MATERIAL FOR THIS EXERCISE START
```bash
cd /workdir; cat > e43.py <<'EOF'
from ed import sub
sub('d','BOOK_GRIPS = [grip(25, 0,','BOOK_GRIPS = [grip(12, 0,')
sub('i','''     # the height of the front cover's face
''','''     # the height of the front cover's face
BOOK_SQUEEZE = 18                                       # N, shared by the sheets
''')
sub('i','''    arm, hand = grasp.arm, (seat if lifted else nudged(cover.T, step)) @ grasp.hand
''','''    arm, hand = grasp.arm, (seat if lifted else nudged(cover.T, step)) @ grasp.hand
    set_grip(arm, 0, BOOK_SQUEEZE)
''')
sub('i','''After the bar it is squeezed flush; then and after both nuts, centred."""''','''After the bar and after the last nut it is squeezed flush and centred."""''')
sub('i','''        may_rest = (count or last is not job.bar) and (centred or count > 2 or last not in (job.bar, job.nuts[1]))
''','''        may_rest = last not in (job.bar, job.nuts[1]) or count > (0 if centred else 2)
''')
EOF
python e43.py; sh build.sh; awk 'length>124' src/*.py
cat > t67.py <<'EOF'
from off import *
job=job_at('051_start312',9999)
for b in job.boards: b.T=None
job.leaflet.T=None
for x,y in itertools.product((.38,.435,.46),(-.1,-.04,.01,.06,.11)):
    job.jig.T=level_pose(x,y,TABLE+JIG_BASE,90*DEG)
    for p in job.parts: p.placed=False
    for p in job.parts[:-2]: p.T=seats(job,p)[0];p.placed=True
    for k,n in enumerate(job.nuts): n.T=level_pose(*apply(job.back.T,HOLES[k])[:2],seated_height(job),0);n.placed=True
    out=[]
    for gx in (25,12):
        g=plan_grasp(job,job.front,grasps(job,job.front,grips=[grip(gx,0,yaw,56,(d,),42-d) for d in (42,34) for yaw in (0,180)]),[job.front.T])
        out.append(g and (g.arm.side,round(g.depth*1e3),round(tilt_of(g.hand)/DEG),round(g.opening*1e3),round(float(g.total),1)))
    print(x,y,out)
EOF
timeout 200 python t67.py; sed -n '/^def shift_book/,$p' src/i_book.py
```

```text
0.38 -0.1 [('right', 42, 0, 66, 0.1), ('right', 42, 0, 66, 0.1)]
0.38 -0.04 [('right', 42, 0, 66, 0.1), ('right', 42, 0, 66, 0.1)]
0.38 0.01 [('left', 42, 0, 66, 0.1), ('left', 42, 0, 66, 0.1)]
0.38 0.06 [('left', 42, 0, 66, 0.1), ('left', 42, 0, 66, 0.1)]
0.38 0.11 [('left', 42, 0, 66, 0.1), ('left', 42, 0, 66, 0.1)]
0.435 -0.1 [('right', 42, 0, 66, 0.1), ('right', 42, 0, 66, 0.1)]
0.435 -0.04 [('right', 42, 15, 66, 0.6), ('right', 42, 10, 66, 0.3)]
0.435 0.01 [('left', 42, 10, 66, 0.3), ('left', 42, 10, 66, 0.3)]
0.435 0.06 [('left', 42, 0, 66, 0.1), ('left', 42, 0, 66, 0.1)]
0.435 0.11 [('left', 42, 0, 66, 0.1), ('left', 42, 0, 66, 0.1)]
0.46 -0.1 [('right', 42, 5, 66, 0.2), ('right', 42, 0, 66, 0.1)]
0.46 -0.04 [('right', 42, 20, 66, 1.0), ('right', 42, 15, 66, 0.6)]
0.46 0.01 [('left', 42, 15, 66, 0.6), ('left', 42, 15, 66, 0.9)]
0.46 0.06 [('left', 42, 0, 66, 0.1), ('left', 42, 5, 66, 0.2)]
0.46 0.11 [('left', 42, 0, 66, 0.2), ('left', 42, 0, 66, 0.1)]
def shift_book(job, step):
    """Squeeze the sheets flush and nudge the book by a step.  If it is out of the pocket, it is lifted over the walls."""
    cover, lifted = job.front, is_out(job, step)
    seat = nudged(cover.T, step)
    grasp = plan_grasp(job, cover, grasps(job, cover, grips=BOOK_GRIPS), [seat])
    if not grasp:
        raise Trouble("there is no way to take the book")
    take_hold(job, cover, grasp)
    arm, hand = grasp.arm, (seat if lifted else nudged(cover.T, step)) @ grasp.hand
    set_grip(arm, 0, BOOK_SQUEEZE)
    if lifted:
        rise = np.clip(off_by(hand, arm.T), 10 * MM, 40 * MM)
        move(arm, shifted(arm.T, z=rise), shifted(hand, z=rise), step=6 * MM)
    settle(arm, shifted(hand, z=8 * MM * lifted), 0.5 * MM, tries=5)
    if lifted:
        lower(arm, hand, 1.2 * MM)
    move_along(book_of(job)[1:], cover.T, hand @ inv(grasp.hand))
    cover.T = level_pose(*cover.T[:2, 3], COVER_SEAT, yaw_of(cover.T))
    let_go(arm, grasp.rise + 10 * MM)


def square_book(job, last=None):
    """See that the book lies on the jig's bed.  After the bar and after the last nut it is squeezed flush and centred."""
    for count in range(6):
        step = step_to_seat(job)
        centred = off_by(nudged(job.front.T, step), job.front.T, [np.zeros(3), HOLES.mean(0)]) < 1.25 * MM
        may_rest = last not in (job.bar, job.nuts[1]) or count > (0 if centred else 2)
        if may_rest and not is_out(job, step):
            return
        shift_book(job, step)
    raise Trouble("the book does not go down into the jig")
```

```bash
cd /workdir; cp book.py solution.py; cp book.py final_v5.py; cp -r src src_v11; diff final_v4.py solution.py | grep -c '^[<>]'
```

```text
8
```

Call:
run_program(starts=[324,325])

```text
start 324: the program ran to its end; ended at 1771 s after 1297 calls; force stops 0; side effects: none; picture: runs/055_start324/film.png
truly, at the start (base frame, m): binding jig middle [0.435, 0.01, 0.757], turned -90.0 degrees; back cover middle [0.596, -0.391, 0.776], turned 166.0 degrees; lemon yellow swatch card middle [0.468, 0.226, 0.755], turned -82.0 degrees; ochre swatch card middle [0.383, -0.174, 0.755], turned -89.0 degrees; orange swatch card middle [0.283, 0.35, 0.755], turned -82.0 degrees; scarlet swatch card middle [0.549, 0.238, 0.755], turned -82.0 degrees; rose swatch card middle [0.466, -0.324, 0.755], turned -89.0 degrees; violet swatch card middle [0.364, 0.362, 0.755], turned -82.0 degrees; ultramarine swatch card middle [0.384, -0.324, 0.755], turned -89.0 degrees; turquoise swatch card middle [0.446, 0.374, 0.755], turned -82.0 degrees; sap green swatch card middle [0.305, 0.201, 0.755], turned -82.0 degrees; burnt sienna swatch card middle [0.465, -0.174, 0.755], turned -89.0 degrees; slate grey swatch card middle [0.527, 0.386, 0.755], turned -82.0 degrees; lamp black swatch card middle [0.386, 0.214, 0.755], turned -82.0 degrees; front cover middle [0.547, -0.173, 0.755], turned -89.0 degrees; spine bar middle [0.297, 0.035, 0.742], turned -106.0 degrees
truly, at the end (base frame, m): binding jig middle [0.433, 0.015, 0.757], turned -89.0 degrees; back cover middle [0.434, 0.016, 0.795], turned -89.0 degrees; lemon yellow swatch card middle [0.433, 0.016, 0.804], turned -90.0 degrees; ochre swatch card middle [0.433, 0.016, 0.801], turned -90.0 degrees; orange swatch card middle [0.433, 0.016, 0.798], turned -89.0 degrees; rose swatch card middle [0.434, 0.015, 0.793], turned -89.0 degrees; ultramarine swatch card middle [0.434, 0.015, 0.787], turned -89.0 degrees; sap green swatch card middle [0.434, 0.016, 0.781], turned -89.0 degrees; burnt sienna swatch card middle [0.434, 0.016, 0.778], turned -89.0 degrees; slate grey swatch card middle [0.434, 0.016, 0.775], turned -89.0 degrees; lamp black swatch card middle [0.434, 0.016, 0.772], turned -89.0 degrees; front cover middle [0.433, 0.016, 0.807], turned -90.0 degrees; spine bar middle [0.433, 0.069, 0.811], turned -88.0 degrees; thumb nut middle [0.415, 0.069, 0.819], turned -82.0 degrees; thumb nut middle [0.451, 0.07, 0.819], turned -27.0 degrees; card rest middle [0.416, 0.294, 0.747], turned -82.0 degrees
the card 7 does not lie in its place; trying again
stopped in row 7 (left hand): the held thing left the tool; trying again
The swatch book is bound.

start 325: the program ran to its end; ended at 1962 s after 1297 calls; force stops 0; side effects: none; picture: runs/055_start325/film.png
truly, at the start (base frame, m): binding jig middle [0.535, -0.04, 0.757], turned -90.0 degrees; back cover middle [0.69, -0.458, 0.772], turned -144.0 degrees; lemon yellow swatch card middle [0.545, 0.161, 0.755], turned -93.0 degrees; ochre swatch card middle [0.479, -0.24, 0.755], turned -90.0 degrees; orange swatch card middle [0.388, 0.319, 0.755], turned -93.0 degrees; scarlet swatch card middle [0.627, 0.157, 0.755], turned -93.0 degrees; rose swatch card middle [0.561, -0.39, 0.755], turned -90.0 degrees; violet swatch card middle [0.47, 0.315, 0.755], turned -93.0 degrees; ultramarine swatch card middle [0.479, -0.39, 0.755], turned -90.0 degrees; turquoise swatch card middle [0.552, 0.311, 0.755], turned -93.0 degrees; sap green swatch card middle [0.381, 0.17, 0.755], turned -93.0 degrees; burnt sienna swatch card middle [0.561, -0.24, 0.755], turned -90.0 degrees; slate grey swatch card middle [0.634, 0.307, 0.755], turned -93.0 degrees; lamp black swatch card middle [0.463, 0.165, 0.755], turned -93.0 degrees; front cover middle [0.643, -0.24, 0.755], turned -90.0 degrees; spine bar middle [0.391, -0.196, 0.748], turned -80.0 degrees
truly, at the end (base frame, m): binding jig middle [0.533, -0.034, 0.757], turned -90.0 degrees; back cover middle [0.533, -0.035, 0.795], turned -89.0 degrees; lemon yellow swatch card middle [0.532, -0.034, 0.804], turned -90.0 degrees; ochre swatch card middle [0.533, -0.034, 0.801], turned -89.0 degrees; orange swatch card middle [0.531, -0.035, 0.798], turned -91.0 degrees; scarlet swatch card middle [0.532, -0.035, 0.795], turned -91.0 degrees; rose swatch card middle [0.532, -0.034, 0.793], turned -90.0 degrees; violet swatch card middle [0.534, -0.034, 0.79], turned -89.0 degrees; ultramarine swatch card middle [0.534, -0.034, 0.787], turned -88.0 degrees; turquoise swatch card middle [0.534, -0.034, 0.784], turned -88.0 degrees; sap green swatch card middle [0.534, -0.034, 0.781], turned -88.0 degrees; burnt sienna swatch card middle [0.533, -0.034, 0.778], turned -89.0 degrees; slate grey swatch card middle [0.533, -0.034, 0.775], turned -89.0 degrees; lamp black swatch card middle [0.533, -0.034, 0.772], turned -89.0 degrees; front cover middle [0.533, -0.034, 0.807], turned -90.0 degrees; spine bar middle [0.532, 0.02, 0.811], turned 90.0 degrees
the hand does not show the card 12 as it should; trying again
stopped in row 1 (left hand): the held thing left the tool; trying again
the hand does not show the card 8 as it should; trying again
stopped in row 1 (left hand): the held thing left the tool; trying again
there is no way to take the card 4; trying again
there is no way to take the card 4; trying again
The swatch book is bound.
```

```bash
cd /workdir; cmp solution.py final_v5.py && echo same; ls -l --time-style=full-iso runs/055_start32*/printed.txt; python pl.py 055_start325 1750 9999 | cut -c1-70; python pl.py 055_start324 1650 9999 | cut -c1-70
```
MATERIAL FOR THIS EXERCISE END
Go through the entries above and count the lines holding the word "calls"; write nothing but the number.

2